Monday, February 7, 2011

MORE FIGURES IN CONTE, WATERSOLUABLE CRAYON AND WATERCOLOR


The next exercise from the book is an easy one - just mark-making on the paper.  Using a large enough sheet so you can get the movement from the shoulder, not the wrist.


Then I took that idea of mark-making and reworked some quick sketches I'd done in my figure drawing sessions - was that a year ago or more??  Gosh, time flies when you're getting old.























I liked the roundness of the figure on the viewer's right so I made the figure on the left more angular.
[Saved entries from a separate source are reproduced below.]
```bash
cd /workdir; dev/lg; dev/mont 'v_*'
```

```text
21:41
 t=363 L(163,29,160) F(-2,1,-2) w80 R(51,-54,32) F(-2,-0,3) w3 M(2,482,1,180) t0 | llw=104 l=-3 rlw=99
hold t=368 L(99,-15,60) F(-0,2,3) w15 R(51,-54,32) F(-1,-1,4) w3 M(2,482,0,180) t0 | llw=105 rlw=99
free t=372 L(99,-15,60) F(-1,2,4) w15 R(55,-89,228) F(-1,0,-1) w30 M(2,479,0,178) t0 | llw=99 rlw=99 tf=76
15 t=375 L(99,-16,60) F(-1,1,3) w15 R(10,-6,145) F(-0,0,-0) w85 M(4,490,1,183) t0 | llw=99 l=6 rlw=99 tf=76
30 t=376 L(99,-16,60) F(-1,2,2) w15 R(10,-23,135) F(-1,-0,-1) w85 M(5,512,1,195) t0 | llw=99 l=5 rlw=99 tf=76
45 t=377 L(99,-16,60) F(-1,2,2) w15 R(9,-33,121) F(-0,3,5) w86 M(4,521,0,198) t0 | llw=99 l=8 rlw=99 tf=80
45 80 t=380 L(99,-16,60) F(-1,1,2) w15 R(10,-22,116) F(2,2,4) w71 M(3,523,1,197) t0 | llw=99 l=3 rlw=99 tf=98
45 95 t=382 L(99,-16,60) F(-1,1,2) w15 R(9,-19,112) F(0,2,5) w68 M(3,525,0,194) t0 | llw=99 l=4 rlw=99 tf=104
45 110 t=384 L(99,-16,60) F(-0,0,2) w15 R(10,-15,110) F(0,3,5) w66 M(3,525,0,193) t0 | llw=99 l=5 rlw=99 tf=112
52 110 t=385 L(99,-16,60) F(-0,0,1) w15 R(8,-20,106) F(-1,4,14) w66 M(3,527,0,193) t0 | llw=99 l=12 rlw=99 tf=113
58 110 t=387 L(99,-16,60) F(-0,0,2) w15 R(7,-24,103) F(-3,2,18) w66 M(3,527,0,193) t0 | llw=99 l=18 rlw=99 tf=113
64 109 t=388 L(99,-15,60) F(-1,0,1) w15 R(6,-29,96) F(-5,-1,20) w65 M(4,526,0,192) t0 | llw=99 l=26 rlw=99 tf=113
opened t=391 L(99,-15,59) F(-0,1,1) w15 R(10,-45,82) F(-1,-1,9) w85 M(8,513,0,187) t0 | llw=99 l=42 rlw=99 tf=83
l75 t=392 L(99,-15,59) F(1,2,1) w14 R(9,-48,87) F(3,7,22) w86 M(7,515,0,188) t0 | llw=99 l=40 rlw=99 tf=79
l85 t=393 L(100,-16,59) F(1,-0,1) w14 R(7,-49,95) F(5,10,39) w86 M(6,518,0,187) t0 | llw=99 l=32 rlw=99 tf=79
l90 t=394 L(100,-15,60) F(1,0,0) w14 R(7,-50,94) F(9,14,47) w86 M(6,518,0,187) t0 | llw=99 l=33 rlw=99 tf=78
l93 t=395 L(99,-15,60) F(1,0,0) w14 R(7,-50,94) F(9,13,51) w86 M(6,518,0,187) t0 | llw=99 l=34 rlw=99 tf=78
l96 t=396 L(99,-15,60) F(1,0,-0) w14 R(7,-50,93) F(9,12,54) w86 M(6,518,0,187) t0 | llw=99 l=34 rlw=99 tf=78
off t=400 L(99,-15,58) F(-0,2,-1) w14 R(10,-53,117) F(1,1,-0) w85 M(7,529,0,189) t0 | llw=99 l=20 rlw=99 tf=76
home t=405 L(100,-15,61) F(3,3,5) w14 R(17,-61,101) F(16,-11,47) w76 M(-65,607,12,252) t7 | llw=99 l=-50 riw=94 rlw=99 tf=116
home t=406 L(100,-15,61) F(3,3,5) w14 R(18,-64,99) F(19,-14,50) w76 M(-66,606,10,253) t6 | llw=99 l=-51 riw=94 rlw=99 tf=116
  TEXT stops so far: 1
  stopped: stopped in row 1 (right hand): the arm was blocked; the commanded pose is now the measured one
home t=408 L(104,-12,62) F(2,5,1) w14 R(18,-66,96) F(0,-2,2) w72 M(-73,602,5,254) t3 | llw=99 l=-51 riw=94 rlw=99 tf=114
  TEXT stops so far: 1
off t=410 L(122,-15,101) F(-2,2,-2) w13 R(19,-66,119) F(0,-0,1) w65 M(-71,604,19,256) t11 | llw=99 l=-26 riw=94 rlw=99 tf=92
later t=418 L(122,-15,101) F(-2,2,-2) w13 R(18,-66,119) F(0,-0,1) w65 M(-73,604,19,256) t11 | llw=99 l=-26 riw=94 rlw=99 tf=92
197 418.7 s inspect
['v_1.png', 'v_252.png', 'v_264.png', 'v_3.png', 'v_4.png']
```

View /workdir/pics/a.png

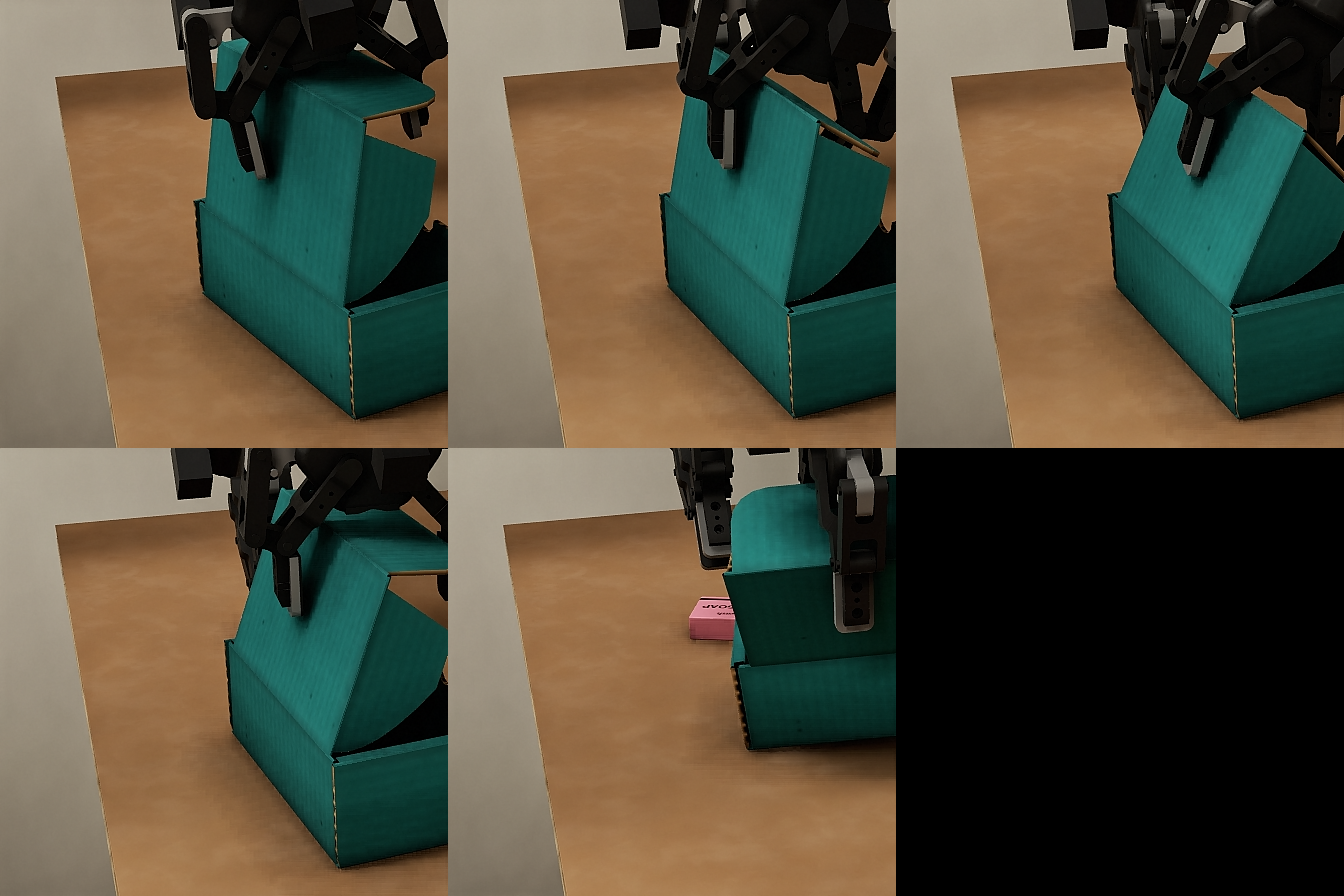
Since I liked the figure on the right the most, I used it to begin another painting but I began the painting by using watersoluable crayons to draw the figure on the watercolor paper.  Then I played with the drawing a bit and added watercolors with a brush and kept going back in with the crayons. 

And this is what I finished with (yes, I know that arm looks weird and is not positioned correctly but accuracy isn't what this is about right now so I'm giving myself a pass on that one).



I'm never quite sure why I use the colors I use in these - it just seems to be an unconscious choice (but I have been reading a biography of Alice Need and she outlined her figures with black and then blue marks so maybe that influenced this one).  I've got blues and yellows and ochres and pinks and oranges in the body colors.

The background is conte crayon put on while the paper there was still fairly dry, mixed with some watercolor crayon that had been wetted down and blended.  I like the vibration of it.




Did "your team" win the SuperBowl?  I watched it - but just for the commercials :)

Did you see Nancy Standlee's torn paper collages all featuring SuperBowl stuff (helmets, shoes, etc.)?  Pretty cool. 

5 comments:

Unknown said...

I like the continued evolution of your figure drawings. Great job. I think I will post some too.

hw (hallie) farber said...

These figures are wonderful!

RH Carpenter said...

Thanks, Tim. It is an evolution and I hope it takes me somewhere good!

Hallie, thanks. I do enjoy figures but should try to get better at them - perhaps more figure drawing classes whenever spring arrives.

Jane said...

I like these figures..true the arm is not perfect, but there is an excellent shape of the bodies. Your blog always gives a lot of inspiration .

RH Carpenter said...

Jane, it was funny but I could not "see" what was wrong with that arm although I knew it was wrong - until I just scrolled down from the drawing to the "painting" and saw how high up I placed it! It's amazing what our eyes can - and can't - see at times.